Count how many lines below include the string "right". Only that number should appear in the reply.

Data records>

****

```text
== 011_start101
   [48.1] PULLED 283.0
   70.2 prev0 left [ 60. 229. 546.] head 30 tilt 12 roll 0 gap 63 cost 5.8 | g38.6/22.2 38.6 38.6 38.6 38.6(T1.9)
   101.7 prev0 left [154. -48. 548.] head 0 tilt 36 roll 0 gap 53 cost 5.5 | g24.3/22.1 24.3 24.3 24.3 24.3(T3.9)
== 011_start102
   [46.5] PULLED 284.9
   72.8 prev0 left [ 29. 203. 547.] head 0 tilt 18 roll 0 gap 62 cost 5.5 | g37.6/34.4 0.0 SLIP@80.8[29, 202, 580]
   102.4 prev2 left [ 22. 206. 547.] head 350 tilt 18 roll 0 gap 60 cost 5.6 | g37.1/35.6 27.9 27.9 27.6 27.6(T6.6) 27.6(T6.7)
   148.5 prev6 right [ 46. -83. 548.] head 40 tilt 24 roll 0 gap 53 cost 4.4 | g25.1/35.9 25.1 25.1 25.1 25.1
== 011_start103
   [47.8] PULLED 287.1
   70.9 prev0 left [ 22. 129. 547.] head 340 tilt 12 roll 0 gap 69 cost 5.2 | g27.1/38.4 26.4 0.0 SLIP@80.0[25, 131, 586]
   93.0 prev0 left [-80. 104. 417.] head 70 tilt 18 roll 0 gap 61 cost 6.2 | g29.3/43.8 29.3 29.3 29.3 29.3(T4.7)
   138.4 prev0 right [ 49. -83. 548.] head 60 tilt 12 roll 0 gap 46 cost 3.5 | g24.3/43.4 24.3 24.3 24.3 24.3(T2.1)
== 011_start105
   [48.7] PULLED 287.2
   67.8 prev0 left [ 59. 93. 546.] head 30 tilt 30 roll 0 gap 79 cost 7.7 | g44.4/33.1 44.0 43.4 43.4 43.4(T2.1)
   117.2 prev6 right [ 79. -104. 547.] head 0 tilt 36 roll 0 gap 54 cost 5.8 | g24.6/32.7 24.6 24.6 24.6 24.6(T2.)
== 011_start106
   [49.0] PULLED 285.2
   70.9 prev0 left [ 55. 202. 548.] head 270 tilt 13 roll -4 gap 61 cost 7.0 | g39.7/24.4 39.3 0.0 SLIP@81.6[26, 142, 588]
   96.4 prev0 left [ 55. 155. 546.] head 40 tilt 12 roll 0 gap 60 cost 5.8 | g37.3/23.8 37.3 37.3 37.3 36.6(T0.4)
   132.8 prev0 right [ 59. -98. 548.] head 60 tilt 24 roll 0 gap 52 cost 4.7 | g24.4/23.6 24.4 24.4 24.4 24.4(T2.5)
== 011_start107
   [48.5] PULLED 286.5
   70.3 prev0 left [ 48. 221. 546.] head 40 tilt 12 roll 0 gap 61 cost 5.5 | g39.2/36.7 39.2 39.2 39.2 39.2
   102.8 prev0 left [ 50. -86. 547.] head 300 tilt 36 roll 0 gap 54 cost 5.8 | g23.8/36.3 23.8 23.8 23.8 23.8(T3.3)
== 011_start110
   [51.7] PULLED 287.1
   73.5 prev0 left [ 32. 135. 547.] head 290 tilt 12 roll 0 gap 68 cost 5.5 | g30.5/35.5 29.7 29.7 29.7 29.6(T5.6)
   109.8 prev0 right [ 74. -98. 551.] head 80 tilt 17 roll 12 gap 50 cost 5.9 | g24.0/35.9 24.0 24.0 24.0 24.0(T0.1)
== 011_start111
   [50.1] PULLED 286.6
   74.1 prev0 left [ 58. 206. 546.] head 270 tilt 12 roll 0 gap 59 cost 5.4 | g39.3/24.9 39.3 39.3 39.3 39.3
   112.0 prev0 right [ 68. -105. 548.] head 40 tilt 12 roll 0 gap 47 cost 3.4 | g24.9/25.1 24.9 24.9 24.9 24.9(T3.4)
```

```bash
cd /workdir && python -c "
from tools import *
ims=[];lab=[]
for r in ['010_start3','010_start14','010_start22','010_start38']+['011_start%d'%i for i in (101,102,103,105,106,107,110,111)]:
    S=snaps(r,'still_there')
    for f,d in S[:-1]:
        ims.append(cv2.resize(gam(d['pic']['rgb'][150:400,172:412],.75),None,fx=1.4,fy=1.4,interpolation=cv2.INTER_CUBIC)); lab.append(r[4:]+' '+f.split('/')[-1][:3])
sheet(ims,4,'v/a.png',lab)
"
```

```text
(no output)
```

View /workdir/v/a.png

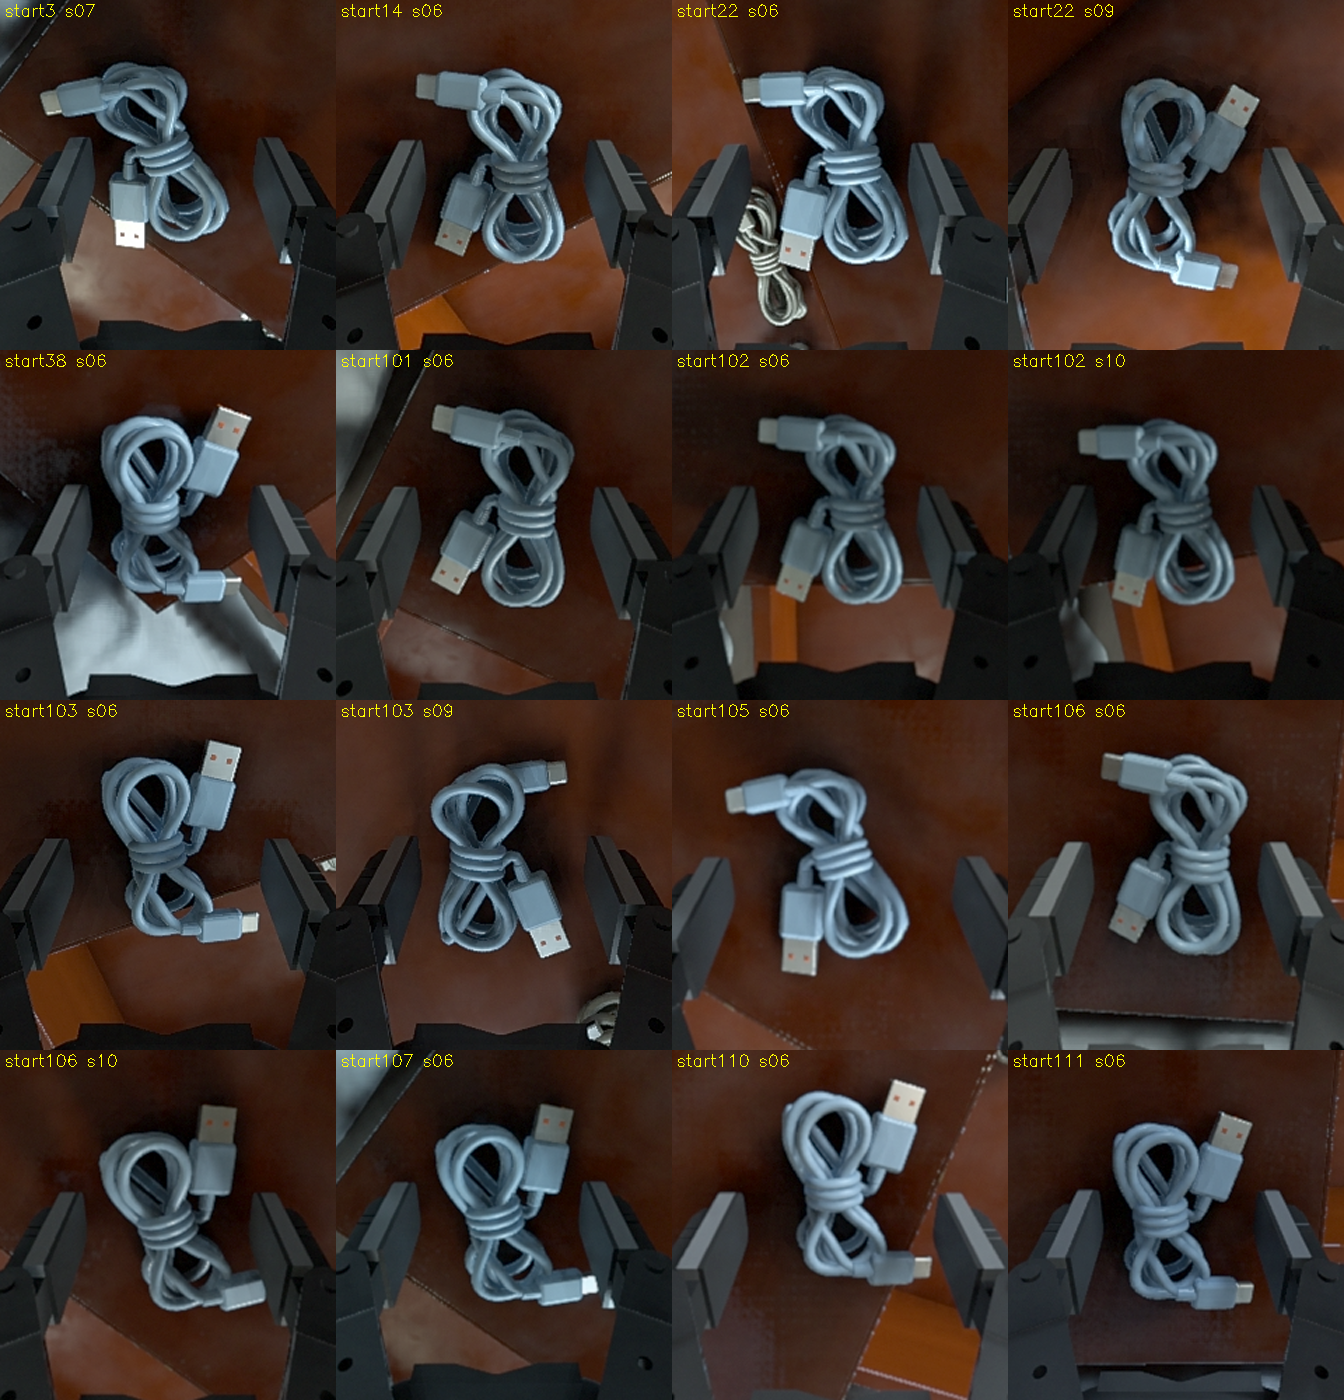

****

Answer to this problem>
6